The Black is Back Coalition for Social Justice, Peace and Reparations stands in unequivocal solidarity with our Comrade Leonard Peltier, a courageous Indigenous freedom fighter who defended the sovereign Lakota people from murderous incursions and attacks by the colonial state and the FBI in 1973.

We demand an immediate cessation of the torture of Leonard Peltier.  We demand that the necessary medical care be immediately provided to Leonard Peltier to deal with the serious conditions resulting from nearly 50 years in the colonial prisons.

We recognize that the imprisonment of the Indigenous people is part of the attack on the Indigenous people whose land was stolen as part of the process of bringing freedom and wealth to European colonizers.

During the period of the 1960s mass uprisings by African and other colonized peoples inside the U.S. and around the world, the American Indian Movement (AIM) led a powerful struggle against neocolonial tribal leaders who worked with the oppressive colonial government.

Leonard Peltier was part of the struggle for Red Power that took place at Wounded Knee in South Dakota with the participation of more than 200 Indigenous nations who held power for 71 days.

Wounded Knee was the site of the U.S. government’s brutal massacre of 1890, after which the U.S. declared that “the west was won” and the genocide complete.

Our relative, Comrade Leonard Peltier was one of many AIM warriors who defended the masses of the Lakota people from the FBI’s murderous military assault that slaughtered at least 60 members of the Lakota people.

Two FBI agents were killed in the struggle.
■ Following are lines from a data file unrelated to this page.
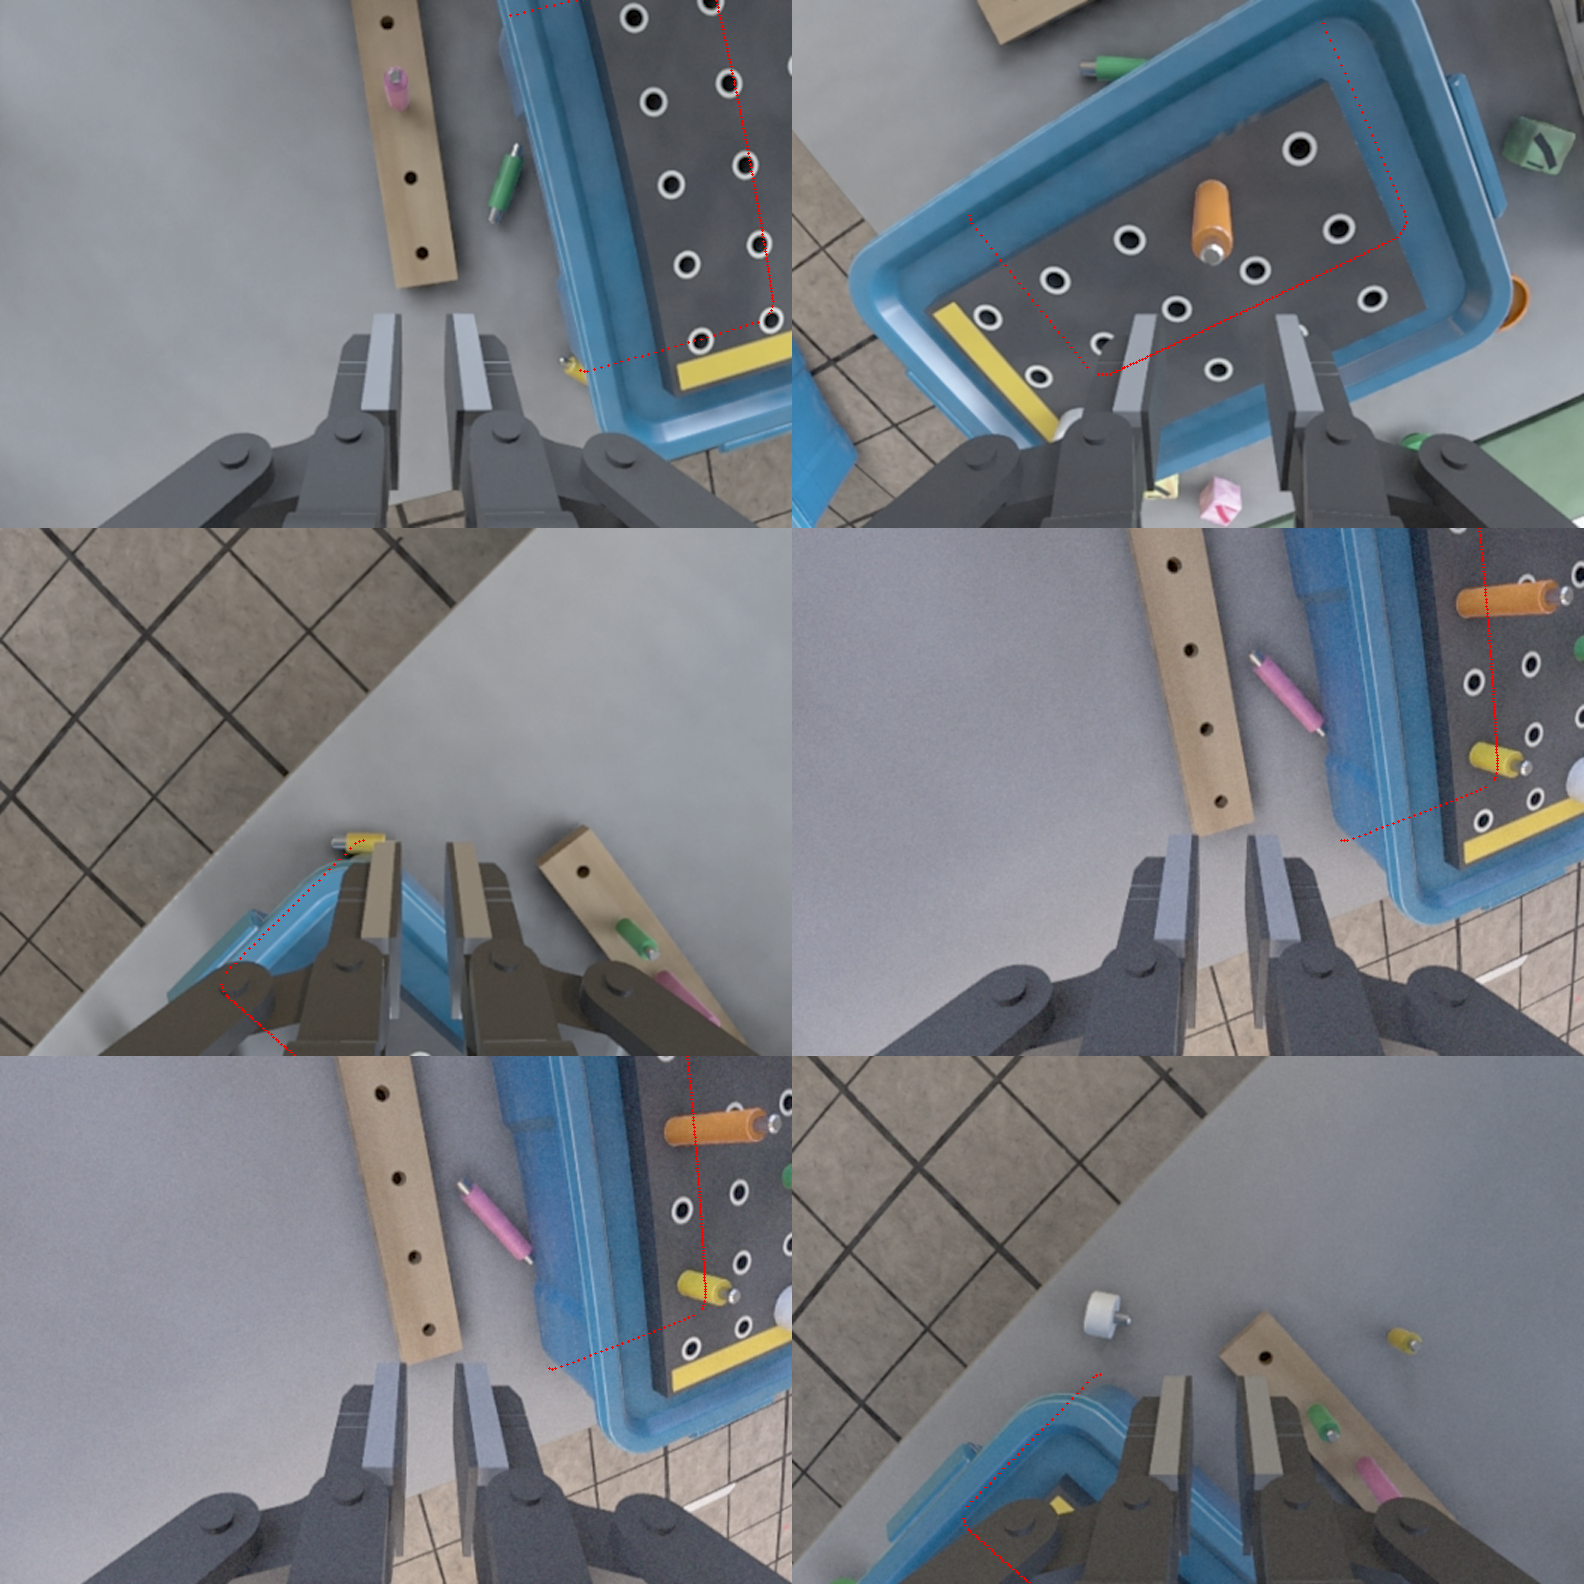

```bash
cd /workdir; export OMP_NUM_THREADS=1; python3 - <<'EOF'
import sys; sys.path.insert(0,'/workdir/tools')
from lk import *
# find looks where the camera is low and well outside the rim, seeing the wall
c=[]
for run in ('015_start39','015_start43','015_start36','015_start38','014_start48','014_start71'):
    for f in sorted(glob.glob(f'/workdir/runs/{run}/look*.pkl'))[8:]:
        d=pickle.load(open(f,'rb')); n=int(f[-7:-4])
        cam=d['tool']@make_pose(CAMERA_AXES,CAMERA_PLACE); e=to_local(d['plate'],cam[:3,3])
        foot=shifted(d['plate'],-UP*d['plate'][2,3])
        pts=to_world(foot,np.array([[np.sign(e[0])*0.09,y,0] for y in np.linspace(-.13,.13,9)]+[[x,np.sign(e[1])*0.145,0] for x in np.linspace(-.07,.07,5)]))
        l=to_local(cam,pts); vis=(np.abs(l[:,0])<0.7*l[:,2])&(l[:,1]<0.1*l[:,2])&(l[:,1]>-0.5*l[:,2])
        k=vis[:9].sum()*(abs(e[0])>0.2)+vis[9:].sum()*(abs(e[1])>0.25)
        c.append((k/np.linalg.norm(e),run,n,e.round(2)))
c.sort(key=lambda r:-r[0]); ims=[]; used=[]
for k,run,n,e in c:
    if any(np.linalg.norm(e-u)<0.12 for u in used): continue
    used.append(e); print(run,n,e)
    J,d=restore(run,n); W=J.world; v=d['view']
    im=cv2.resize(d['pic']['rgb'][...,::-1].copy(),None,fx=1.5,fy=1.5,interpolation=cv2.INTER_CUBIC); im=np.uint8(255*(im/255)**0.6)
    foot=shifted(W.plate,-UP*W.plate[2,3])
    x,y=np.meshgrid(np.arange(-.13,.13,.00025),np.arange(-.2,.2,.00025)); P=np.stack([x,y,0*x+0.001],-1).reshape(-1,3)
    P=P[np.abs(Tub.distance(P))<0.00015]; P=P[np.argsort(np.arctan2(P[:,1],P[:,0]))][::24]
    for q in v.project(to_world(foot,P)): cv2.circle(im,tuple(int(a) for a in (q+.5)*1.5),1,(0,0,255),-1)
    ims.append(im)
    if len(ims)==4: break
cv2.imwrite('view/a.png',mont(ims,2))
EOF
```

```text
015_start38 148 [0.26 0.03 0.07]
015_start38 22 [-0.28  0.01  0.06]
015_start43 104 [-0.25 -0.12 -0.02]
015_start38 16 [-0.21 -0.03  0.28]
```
Comrade Leonard Peltier was captured, arrested and tried in U.S. colonial courts in 1977 with no evidence. He has been held as a courageous political prisoner for nearly 50 years, currently in Coleman Prison in Florida in brutal colonial conditions, often under lockdown without medical care.

BIB salutes the deep bond that African people in the U.S. share with the Indigenous people and our long history as the twin pillars of this colonial system that rests on the stolen land of the Indigenous people, the stolen labor and the kidnapping and colonial enslavement of African people. Free Leonard Peltier now!